Senin, 24 Juni 2013

Memoar


Kata mereka berhenti saja, jembatan itu rapuh dan jalan didepan begitu gelap.

Aku merangkul Ibu, dengan gemeretuk gigi yang kucoba samarkan, kutatap wajah adik dengan senyum tanda siap menjadi pegangan.

Haruskah menyerah ?

Ada bisik masgul yang terlepas dalam lirih doa Ibu, ada isak tertahan dan bekas jejak tangis dipipi adikku.
Haruskah berpangku tangan ?

Lelah rasanya saling berpura, seolah semua baik-baik saja.


Rumah ini menjadi gelap, cat dinding yang mengelupas seolah saksi hidup yang terdiam, meringkuk, atau itukah aku ?

Lama kutatap, memegangnya perlahan seolah menarikku pada metamor terbalik, kontruksi yang tak pernah kupilih, lubang gelap yang berkompromi dengan gravitasi.

Si kecil itu kuiba penuh kasihan, ia menangis lagi, hingga tersedu sedan.
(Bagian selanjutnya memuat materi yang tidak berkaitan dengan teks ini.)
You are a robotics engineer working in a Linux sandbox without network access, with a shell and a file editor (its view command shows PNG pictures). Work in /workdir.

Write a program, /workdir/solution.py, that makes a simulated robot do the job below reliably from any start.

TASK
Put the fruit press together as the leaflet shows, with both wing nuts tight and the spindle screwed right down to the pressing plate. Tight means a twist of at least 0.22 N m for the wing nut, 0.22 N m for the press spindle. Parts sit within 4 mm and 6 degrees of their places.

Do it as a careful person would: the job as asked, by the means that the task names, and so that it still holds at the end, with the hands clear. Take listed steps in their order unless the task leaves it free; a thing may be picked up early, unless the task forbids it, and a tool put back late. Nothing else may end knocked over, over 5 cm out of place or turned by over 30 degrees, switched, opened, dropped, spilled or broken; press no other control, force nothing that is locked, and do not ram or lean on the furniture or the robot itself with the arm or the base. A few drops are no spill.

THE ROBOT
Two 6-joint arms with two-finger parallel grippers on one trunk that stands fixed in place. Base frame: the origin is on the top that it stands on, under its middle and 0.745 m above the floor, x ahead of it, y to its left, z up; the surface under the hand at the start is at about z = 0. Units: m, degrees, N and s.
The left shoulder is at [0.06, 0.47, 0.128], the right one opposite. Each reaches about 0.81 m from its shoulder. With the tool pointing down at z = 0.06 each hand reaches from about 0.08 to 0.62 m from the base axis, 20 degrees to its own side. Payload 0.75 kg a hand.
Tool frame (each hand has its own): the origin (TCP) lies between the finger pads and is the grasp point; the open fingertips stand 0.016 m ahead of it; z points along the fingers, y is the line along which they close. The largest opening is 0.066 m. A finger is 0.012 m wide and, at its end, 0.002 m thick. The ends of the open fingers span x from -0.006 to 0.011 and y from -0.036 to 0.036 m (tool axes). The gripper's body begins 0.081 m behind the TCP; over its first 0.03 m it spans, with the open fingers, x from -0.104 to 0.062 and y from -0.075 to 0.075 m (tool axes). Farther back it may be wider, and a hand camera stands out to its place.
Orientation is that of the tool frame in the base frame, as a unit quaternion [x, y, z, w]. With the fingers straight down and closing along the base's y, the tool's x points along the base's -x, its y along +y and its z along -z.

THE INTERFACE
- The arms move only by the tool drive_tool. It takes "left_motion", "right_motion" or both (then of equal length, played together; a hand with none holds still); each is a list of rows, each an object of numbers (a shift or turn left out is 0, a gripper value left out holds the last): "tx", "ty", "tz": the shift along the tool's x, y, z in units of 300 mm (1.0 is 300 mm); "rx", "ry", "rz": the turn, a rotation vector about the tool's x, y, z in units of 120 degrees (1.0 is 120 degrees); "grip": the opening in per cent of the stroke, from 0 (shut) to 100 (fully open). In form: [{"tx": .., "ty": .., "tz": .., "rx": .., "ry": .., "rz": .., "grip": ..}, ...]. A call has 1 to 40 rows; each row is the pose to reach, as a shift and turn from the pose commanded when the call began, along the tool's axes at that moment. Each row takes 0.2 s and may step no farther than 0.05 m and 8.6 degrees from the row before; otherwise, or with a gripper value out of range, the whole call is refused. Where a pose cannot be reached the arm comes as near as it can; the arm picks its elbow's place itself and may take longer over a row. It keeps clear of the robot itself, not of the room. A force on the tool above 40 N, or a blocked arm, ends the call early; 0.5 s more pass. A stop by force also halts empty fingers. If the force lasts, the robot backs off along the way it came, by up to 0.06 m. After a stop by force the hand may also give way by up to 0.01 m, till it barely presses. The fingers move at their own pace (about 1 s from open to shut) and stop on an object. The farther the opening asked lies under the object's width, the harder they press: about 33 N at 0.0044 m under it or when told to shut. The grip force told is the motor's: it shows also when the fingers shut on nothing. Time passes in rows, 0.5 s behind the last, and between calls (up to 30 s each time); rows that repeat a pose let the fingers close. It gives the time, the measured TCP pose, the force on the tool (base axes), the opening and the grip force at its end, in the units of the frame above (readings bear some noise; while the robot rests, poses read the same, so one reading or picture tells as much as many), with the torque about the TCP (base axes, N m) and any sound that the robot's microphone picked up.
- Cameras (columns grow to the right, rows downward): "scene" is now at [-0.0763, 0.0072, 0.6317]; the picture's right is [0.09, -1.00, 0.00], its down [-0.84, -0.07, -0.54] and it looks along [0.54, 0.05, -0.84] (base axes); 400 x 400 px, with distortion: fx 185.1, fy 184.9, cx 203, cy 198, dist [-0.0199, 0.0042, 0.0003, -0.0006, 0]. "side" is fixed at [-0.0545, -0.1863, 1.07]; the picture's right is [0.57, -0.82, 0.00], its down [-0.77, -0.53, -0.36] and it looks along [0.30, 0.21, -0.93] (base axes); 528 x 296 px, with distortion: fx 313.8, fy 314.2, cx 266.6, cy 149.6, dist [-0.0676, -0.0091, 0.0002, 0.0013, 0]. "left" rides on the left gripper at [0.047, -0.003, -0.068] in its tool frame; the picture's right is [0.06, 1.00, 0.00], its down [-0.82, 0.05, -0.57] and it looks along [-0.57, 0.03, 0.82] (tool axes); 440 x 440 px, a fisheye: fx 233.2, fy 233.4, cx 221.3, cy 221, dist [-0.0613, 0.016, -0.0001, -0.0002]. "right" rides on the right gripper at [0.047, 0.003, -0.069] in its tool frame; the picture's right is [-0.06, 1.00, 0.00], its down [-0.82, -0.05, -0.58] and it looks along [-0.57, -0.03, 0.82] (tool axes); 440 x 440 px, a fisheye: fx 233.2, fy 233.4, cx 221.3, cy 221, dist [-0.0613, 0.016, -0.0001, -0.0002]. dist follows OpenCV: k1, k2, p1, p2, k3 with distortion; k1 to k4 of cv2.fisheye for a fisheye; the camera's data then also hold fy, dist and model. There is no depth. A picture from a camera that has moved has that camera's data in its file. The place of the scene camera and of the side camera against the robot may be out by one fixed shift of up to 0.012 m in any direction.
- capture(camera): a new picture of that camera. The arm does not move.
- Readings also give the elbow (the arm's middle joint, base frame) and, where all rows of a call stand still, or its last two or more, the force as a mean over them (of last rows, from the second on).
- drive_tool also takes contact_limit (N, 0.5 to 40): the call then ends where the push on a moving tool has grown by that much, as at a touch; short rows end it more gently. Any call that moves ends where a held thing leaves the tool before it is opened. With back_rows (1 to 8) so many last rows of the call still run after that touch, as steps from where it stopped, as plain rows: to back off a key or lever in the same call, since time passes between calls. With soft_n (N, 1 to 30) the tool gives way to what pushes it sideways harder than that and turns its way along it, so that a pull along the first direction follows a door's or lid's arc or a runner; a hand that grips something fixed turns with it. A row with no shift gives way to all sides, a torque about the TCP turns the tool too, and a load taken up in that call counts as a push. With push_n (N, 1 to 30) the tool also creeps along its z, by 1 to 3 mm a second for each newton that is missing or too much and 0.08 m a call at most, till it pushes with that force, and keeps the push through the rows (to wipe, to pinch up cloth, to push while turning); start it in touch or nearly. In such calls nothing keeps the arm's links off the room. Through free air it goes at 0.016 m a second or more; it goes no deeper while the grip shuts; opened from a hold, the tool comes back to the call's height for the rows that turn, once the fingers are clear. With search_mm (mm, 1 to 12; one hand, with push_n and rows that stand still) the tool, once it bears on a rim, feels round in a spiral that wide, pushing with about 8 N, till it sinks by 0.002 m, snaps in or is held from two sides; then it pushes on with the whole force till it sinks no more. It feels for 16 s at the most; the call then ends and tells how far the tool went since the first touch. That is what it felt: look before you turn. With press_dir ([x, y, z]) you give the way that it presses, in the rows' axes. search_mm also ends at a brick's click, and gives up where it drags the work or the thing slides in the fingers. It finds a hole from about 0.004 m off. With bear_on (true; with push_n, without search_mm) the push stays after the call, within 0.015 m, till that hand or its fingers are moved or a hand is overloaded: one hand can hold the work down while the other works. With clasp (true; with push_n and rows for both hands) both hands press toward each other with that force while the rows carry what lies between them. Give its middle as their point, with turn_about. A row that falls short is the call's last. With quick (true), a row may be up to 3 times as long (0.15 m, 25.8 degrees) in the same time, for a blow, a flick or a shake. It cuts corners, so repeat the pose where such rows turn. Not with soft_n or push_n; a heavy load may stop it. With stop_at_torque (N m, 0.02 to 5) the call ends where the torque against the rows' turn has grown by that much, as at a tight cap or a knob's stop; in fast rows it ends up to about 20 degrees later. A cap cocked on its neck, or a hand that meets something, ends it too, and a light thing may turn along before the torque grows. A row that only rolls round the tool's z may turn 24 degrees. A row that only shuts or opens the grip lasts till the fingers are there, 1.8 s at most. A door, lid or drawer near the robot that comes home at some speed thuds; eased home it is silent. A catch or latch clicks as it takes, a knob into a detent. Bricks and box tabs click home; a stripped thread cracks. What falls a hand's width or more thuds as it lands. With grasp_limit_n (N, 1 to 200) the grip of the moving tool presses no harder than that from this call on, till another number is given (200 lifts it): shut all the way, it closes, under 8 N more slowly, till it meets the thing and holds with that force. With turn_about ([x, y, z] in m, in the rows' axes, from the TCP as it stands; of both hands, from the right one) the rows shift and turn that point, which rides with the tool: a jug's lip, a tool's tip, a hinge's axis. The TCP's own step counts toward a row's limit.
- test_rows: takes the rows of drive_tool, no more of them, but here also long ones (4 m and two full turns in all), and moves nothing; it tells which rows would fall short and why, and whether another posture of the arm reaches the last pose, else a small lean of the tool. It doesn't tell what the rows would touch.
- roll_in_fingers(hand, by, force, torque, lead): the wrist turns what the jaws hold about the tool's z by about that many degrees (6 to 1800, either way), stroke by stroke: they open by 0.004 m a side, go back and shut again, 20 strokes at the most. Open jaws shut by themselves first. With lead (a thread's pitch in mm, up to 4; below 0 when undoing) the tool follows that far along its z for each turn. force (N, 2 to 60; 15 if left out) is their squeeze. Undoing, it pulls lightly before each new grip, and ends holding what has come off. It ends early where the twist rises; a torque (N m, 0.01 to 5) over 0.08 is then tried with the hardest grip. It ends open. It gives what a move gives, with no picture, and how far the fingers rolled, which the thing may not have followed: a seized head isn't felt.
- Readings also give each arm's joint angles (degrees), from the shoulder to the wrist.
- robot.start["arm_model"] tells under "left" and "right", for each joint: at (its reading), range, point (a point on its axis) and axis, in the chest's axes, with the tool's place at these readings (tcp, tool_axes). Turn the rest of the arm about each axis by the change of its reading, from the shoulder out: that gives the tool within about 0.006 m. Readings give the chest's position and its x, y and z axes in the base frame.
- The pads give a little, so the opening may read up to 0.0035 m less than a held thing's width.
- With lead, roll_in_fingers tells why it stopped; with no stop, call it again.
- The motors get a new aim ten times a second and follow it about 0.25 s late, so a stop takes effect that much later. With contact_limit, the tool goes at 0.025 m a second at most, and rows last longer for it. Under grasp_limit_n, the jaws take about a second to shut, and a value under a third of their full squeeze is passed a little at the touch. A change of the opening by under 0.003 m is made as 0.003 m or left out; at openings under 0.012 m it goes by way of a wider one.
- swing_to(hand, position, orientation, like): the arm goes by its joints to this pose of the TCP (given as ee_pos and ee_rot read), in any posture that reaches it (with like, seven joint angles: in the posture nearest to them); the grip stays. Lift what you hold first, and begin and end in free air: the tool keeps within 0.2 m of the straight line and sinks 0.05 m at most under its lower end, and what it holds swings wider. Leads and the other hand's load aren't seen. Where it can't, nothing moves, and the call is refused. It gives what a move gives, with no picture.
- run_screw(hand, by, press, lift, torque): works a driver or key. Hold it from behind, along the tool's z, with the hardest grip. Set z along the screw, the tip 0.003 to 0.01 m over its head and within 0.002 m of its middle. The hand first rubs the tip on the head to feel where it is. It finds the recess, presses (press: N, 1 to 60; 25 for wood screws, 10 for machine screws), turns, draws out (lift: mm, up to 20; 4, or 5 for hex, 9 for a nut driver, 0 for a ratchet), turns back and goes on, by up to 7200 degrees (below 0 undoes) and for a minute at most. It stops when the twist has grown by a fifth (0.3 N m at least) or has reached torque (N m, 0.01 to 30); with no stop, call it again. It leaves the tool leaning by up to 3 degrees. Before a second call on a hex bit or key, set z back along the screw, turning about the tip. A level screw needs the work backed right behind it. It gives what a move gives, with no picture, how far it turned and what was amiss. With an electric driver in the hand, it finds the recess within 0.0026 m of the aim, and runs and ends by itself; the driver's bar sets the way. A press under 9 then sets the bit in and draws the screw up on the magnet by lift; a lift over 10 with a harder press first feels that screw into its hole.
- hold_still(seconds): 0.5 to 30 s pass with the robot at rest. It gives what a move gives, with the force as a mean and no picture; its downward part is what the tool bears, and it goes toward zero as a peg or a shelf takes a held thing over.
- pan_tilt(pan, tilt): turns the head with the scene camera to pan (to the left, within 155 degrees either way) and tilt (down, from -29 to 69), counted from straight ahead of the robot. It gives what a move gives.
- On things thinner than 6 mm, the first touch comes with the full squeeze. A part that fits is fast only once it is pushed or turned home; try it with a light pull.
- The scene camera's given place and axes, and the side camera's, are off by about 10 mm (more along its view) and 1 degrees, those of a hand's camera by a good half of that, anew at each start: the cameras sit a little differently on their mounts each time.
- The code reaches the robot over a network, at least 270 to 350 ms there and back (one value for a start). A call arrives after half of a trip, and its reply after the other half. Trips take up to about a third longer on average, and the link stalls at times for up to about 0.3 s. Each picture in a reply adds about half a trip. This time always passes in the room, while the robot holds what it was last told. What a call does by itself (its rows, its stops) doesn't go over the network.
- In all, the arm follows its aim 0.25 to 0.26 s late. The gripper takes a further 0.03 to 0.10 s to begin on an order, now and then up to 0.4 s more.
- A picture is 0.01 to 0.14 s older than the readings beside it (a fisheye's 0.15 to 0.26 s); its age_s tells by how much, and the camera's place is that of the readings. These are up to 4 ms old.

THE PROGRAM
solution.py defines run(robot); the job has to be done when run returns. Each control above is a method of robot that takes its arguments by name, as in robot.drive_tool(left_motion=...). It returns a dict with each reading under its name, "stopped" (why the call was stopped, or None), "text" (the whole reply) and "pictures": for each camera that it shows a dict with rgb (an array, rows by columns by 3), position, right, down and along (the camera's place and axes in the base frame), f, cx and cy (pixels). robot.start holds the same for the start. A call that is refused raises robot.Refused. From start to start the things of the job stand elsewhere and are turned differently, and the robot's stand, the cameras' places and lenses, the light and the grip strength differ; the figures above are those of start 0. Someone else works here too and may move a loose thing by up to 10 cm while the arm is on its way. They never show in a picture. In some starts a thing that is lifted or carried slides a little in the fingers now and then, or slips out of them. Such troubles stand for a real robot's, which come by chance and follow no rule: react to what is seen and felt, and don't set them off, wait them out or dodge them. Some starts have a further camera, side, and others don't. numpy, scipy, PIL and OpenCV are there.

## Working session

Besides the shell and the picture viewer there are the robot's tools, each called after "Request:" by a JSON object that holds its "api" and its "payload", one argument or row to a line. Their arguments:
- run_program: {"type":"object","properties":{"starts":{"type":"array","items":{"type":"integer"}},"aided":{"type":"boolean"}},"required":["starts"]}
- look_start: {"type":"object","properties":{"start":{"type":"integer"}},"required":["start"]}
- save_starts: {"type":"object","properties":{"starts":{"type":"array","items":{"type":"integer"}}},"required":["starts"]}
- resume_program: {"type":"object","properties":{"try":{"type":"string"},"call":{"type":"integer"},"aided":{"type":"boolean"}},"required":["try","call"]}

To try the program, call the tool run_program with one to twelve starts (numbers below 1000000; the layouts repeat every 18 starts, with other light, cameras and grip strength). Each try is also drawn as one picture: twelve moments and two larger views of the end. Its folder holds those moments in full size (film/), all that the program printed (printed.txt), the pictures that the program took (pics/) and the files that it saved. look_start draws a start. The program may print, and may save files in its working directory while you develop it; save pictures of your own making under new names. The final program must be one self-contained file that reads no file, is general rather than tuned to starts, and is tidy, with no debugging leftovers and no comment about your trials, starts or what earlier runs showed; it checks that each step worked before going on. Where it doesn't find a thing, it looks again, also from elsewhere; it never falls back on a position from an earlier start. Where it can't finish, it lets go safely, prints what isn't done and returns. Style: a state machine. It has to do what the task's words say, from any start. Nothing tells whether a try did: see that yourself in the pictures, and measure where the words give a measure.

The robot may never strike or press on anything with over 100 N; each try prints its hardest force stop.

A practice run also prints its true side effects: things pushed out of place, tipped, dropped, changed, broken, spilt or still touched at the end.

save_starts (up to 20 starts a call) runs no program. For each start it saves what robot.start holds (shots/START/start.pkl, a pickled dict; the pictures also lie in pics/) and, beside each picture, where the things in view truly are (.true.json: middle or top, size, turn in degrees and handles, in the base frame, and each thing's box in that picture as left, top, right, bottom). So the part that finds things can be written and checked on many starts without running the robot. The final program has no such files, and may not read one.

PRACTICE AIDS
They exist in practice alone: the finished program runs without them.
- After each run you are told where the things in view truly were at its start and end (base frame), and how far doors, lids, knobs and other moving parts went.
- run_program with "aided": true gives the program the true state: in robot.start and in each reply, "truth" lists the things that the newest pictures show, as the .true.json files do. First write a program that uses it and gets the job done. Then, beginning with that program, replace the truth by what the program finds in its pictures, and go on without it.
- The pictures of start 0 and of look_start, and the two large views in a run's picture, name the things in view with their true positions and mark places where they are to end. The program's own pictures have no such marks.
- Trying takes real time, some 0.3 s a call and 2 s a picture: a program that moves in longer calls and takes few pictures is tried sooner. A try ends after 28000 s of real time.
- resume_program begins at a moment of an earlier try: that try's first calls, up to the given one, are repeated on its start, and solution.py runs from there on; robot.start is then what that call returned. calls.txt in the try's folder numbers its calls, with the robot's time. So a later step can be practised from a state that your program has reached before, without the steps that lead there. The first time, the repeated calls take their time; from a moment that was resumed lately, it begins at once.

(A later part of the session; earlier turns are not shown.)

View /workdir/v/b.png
Tertidur dibawah ranjang, kedinginan.
Ingin kubelai, karna kutahu persis kebutuhannya akan kasih sayang. Ingin kudendangkan kata maaf, karna dulu aku tak punya keberanian. Ingin kukuatkan dengan bisik syahdu dan doa penghantar tidur yang merdu.
Aku tau ketakutanmu, karna kau adalah aku.

Aku yang dipenuhi keraguan, aku yang benci dengan bentak penuh lelah hasil tumpukan masalah diluar, aku yang lagi-lagi harus menatapnya dan memanggil penuh hormat dengan sebutan penuh kasih sayang dan kehormatan. Lagi, penuh dusta aku tersenyum dan mengelap tetes air mataku dengan baju, diam-diam, agar tak ketahuan.



Tersenyum, karena sekelebat bayang seolah menjadi jawaban.  Ya, memoar.

Maka biar kini, kita mulai kembali, hanya aku, ibu dan adikku. Dengan penuh cinta, doa dan kata mesra ditingkahi tawa. Biar saja orang mau kata, toh saat kita berduka mereka hanya menonton disudut gardu keamanan. Hanya ingin tahu, tak sampai turut membantu.

Memar bekas pukulan harusnya membuat kita tak lagi ragu, bersama kita pernah melewati saat paling sulit maka meniti diatas jembatan rapuh hanya membuat kita jatuh, tapi kita bisa bangkit dan terus tersenyum sambil mencari jalan lain.

Kita harus berubah, cerah. Biar yang dulu jadi cerita, biar kata maaf dan doa perlahan kita selipkan untuknya, namun bersama tak ada lagi kesempatan terbuka.

Biarlah, proses ini kita nikmati, dengan elusan tangan Ibu, senyum yang tak lagi sendu dan doanya yang  madu.  Maka nikmatilah, adik kecilku, tepukkan singkat dibahu dan kata penuh percayaku padamu, nikmati semua, karena tlah banyak masa cinta dan tawa yang tlah kau gadai dengan tangismu dulu, maka bergembiralah adikku, tertawalah dengan polos dan mulailah merajut asa tanpa perlu risau dengan masa depan, karena saat ini dan nanti milikmu, untukmu.

Dan untukku, ah biar saja kuselipkan lewat sepertiga malam, lewat bincang mesra denganNya, Sang Cinta.

* Didedikasikan untukmu yang tlah menginspirasi, lewat teladan, lewat senyum yang tak pernah samar meski beban tak jua berkurang.
Semoga menjadi satu doa indah untukmu dan keluarga. Teruslah berjuang dan menginspirasi. Bersabar dalam kebenaran, Alloh mencintaimu, saudaraku.